Not only has there always been a question and answer session after each lecture, but there have been classroom visits and seminars. Sometimes I was told to be sure to leave time at the end of a colloquium for commentary.
Clearly, they thought they could show that this UFO stuff was all nonsense. I made sure that in those sessions, often entitled 'Flying saucers and Physics,' that I touched on a number of technical topics about which I thought they would be ignorant: 'You are all familiar with the fusion and fission nuclear rockets, or electromagnetic submarines, or data on maximum acceptable acceleration, etc.? Are any of you aware of these?' Usually none were.
The point was that the students could see that their profs really weren't with it. The best one prof could come up with was, 'How come you haven't published in any physics journals or given a paper at a meeting of the American Physical Society?'
'Didn't you see my letter in Physics Today? Besides, why give a lecture to 50 people at an APS meeting when I can talk to hundreds or thousands and get press coverage to tens of thousands with my lectures?' I was somewhat relieved when that evening there was a packed house with people even sitting on the stage.
I have generally found that while there have been a number of courageous academics such as Dr. David Jacobs, Dr. Alvin Lawson, and Dr. Ed Zeller, who have taught classes on UFOs, the general approach of the science profs has been negative.

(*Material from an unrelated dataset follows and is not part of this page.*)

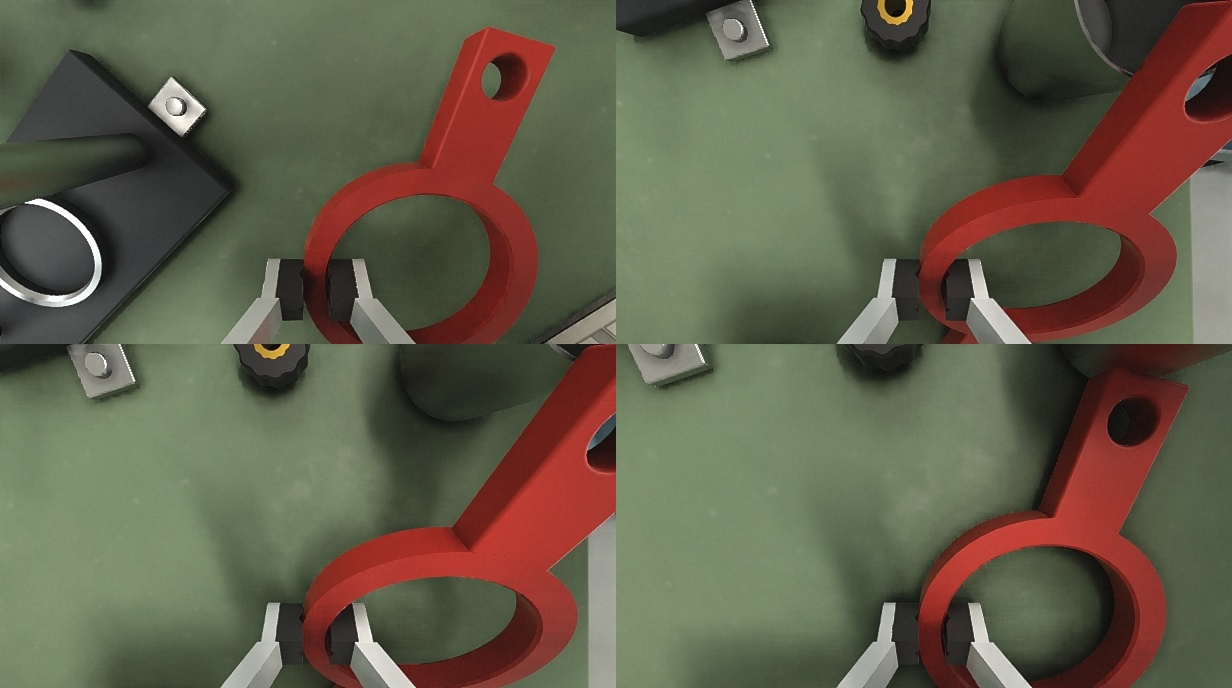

It seems to be based on a number of basic facts:
1. Arrogance: 'If these things were real, it would be important. If it was important, I would know about them. I don't, so they must not be real. Besides any so-called physicist without a PhD and working, God Forbid, in industry, isn't worth listening to anyway.'
Before Dr. J. Allen Hynek would see me, back in the 1960s, he had an associate listen to my lecture at a college in Chicago. Only if I passed muster would we go to Hynek.
One of Allen's first questions was, 'Why didn't you get a Ph.D.?' I told him I was tired of working my way through university as a union waiter, and wanted to get out in the real world.
2. Ignorance of the data. At the beginning of my lecture the focus is on five large-scale scientific studies of UFOs. After a brief review of each, I ask, 'How many have read a copy of this study?' Typically it is less than 2%. If they were going to challenge me, I wanted the audience to know that they hadn't looked at the data.
One physics prof started the question-answer session with a whole bunch of 'You said....' Every one was a gross distortion of what I had said-for example, claiming I had said Betty and Barney Hill were taken to Zeta Reticuli and back in 2 hours!!!
Somebody shouted, 'How about taking some sensible questions?' The skeptic walked out. 'Who was that?' A professor of physics. Obviously he hadn't heard what I said, as opposed to his notions of what a foolish believer would say.
Rather surprising to many people, I have had fewer than 12 hecklers in over 700 lectures. Two were drunk.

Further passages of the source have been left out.